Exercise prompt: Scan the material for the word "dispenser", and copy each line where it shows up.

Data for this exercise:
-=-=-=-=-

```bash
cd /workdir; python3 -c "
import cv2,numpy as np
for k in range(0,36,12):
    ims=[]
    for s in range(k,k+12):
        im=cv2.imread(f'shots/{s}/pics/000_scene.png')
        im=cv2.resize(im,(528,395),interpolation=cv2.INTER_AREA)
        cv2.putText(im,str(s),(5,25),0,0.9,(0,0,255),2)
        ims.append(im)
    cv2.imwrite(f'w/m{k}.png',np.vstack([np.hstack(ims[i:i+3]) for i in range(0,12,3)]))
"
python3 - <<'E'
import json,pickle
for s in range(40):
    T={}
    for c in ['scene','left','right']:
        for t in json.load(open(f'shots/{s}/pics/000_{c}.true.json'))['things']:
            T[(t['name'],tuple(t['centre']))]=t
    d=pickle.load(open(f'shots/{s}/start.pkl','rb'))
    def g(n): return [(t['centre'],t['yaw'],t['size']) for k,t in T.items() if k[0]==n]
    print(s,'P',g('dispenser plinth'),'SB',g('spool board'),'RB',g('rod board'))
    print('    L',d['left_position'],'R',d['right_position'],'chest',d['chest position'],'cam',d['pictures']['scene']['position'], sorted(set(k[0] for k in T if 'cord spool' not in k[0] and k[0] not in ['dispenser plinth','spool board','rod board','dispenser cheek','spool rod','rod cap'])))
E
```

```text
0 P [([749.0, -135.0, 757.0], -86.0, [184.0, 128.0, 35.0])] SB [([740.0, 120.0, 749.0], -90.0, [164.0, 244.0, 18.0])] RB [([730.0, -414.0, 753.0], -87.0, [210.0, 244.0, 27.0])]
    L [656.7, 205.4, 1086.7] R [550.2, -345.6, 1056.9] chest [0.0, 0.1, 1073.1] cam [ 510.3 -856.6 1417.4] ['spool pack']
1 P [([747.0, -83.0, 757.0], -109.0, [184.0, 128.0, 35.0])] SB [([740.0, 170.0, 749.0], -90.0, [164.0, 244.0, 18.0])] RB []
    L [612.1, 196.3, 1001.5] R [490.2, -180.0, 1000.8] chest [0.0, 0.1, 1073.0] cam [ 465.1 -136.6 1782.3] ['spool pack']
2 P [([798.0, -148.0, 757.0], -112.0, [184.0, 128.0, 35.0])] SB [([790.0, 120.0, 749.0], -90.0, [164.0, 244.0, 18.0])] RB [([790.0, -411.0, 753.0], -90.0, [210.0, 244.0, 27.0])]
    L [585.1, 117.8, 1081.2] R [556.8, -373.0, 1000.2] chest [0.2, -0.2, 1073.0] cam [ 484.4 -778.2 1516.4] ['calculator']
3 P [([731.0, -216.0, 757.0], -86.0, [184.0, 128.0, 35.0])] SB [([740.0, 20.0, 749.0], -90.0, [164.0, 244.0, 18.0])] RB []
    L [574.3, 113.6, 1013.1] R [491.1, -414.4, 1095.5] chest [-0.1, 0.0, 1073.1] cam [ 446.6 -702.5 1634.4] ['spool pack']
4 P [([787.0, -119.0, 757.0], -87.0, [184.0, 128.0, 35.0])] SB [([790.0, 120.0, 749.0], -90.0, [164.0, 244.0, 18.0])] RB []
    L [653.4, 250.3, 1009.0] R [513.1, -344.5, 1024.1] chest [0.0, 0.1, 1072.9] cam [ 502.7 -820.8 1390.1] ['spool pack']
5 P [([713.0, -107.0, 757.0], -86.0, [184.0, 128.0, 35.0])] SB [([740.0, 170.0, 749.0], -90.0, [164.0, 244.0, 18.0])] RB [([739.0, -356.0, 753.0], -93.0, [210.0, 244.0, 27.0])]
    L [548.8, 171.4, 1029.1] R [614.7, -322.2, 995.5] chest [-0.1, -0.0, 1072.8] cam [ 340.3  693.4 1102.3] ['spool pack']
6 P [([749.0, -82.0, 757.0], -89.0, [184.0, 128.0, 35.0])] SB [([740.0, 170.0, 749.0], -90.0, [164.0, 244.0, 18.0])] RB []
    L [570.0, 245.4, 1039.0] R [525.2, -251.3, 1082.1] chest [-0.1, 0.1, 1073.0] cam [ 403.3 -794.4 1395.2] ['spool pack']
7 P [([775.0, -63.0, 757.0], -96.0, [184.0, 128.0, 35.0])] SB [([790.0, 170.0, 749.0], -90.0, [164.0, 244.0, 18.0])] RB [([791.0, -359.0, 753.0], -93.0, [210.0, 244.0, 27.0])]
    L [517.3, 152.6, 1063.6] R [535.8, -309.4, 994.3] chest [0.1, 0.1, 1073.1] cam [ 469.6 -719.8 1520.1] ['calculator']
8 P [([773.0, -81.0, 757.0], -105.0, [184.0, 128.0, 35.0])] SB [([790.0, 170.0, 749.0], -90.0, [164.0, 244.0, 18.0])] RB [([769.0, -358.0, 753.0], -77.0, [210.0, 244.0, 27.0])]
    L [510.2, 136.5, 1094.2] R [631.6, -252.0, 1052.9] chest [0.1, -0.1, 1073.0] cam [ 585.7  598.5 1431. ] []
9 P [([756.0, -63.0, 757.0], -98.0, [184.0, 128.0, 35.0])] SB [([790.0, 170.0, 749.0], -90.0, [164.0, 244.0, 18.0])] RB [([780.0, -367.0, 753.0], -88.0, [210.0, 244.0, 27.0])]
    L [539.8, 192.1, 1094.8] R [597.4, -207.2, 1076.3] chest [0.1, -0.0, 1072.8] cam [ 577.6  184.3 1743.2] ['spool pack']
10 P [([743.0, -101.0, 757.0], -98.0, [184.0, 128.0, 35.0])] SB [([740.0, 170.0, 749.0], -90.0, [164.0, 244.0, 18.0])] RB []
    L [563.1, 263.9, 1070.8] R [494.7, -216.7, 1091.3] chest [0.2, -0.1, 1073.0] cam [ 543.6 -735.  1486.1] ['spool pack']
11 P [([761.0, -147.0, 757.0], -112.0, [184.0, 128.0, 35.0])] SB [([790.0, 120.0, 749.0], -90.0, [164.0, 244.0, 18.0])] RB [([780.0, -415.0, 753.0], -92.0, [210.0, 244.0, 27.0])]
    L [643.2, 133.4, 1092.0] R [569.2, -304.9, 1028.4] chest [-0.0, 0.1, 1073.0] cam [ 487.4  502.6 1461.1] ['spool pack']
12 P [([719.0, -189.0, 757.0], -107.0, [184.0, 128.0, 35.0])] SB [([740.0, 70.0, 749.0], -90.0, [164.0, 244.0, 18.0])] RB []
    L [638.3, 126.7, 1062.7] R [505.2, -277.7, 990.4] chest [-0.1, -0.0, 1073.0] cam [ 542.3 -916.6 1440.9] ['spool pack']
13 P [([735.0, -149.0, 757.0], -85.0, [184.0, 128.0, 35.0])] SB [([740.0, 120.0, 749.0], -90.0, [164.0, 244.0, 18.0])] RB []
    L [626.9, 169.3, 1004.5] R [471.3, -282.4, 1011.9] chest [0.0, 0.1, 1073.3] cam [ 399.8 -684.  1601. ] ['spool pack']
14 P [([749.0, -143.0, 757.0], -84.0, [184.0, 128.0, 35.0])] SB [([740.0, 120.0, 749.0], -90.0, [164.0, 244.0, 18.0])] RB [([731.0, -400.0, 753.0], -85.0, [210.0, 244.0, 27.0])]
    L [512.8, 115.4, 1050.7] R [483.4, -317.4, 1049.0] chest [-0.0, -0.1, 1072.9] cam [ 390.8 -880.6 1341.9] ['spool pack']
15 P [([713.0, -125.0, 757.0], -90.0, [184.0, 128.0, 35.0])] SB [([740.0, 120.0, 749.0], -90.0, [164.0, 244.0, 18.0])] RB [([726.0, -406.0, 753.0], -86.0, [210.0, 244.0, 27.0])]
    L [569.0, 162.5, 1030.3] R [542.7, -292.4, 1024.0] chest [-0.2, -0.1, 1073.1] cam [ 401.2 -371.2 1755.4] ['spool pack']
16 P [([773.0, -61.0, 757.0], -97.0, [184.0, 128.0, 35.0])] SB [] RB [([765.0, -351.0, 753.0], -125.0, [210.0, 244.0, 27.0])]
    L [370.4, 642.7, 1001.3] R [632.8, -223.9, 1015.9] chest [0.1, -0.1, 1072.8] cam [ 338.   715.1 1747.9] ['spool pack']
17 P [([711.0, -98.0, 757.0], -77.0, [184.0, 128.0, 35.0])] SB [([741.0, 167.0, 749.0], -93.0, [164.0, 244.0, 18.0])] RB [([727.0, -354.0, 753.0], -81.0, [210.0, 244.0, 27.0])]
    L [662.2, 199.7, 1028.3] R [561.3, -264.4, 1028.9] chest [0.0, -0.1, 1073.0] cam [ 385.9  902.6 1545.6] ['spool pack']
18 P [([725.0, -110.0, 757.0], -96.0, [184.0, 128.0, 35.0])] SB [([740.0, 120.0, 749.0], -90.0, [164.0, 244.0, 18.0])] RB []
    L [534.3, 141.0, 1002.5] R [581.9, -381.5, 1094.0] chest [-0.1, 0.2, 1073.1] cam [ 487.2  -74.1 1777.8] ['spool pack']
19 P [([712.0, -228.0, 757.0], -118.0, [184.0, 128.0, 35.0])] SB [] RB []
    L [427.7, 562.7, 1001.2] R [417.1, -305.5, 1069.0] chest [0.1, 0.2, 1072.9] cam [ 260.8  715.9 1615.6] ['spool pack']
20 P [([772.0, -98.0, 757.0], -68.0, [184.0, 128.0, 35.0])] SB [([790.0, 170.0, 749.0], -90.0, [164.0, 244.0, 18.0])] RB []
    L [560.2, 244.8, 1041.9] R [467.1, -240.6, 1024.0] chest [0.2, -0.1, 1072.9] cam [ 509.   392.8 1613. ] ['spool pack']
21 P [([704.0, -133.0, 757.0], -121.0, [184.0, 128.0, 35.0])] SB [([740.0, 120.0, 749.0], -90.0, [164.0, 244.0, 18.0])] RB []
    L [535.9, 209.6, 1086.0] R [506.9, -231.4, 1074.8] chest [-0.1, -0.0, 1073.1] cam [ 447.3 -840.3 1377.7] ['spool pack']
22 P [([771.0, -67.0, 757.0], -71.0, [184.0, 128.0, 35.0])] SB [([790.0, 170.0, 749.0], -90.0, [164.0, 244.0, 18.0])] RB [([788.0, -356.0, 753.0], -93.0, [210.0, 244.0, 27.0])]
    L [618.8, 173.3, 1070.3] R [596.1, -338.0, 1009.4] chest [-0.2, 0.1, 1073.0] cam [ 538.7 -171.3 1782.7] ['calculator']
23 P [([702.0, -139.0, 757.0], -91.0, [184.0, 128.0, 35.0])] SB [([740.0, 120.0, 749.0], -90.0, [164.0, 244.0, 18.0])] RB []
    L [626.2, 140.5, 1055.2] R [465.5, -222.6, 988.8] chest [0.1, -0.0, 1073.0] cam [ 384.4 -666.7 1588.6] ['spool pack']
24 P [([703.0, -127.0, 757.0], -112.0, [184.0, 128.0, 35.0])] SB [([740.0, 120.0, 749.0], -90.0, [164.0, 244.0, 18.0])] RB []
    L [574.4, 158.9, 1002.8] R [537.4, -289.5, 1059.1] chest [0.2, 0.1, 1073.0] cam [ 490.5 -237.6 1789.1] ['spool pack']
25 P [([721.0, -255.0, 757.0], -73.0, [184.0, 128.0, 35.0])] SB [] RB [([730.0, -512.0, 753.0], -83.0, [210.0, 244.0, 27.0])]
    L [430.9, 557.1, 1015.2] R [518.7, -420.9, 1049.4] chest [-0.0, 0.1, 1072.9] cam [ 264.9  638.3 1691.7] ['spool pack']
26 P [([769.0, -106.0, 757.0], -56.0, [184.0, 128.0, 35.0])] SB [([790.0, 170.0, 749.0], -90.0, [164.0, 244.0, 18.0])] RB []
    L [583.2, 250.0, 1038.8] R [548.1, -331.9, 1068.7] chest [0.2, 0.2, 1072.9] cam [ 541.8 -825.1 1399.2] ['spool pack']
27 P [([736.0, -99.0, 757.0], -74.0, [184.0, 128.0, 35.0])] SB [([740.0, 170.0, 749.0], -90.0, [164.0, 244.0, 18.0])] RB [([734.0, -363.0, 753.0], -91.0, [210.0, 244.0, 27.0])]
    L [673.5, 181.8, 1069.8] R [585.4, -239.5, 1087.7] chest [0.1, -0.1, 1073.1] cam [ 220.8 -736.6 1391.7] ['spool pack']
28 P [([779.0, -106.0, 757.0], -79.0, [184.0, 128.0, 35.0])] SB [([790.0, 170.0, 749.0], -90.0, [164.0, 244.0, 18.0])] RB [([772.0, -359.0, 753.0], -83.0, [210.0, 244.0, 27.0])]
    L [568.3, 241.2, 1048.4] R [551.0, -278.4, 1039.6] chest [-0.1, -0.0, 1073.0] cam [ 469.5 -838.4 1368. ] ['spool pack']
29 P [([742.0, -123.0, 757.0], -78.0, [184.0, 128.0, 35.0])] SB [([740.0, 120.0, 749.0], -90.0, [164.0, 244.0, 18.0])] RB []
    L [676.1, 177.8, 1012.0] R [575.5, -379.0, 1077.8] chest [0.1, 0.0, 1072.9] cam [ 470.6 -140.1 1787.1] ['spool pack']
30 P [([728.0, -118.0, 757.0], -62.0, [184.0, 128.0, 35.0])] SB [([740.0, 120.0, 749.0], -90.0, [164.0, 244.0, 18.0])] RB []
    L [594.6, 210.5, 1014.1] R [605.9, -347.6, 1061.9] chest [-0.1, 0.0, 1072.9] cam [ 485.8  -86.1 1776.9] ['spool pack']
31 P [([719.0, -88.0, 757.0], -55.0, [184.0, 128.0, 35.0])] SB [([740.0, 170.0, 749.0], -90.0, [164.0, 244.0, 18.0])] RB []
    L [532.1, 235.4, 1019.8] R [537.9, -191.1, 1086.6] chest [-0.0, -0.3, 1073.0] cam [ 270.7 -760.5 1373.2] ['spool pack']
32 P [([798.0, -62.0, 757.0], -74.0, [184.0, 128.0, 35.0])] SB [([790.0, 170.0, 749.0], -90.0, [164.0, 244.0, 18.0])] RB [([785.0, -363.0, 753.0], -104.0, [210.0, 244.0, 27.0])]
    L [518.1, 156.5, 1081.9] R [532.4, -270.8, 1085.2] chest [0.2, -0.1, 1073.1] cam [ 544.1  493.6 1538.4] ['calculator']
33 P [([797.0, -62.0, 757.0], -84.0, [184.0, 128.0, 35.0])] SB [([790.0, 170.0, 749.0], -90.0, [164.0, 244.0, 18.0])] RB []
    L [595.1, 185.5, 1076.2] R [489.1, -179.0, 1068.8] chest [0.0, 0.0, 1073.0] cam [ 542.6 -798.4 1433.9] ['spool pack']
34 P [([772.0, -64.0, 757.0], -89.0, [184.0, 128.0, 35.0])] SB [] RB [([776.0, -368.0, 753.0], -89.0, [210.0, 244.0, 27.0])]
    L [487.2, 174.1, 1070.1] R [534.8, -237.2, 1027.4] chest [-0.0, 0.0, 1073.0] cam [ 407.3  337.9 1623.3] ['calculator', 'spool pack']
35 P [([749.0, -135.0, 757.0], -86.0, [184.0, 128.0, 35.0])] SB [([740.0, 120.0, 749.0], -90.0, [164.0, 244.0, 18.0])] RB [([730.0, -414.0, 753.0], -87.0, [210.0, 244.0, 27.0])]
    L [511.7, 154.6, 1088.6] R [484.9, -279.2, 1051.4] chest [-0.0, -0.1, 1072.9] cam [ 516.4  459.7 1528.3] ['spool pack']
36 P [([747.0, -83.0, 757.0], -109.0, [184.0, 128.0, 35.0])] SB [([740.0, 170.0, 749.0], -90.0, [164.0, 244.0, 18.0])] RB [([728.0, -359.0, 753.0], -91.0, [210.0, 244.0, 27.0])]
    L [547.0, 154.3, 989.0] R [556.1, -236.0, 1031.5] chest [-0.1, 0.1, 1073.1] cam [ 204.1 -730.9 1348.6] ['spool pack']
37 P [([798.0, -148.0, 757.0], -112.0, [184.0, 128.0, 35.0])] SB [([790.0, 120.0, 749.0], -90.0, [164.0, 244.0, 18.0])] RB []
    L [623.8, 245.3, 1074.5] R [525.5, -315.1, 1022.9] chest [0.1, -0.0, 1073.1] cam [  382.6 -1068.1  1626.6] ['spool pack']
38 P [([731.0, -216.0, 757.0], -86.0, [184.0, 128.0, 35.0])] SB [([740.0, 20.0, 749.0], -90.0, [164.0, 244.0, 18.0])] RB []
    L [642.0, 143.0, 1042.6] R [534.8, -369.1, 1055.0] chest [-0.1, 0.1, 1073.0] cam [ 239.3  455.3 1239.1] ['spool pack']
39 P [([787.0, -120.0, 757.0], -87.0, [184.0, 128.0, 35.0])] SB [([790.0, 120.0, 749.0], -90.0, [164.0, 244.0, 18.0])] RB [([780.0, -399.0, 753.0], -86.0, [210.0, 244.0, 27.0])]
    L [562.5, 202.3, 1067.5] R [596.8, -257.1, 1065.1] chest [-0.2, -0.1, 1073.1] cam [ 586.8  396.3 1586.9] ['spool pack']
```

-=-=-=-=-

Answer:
    print(s,'P',g('dispenser plinth'),'SB',g('spool board'),'RB',g('rod board'))
    print('    L',d['left_position'],'R',d['right_position'],'chest',d['chest position'],'cam',d['pictures']['scene']['position'], sorted(set(k[0] for k in T if 'cord spool' not in k[0] and k[0] not in ['dispenser plinth','spool board','rod board','dispenser cheek','spool rod','rod cap'])))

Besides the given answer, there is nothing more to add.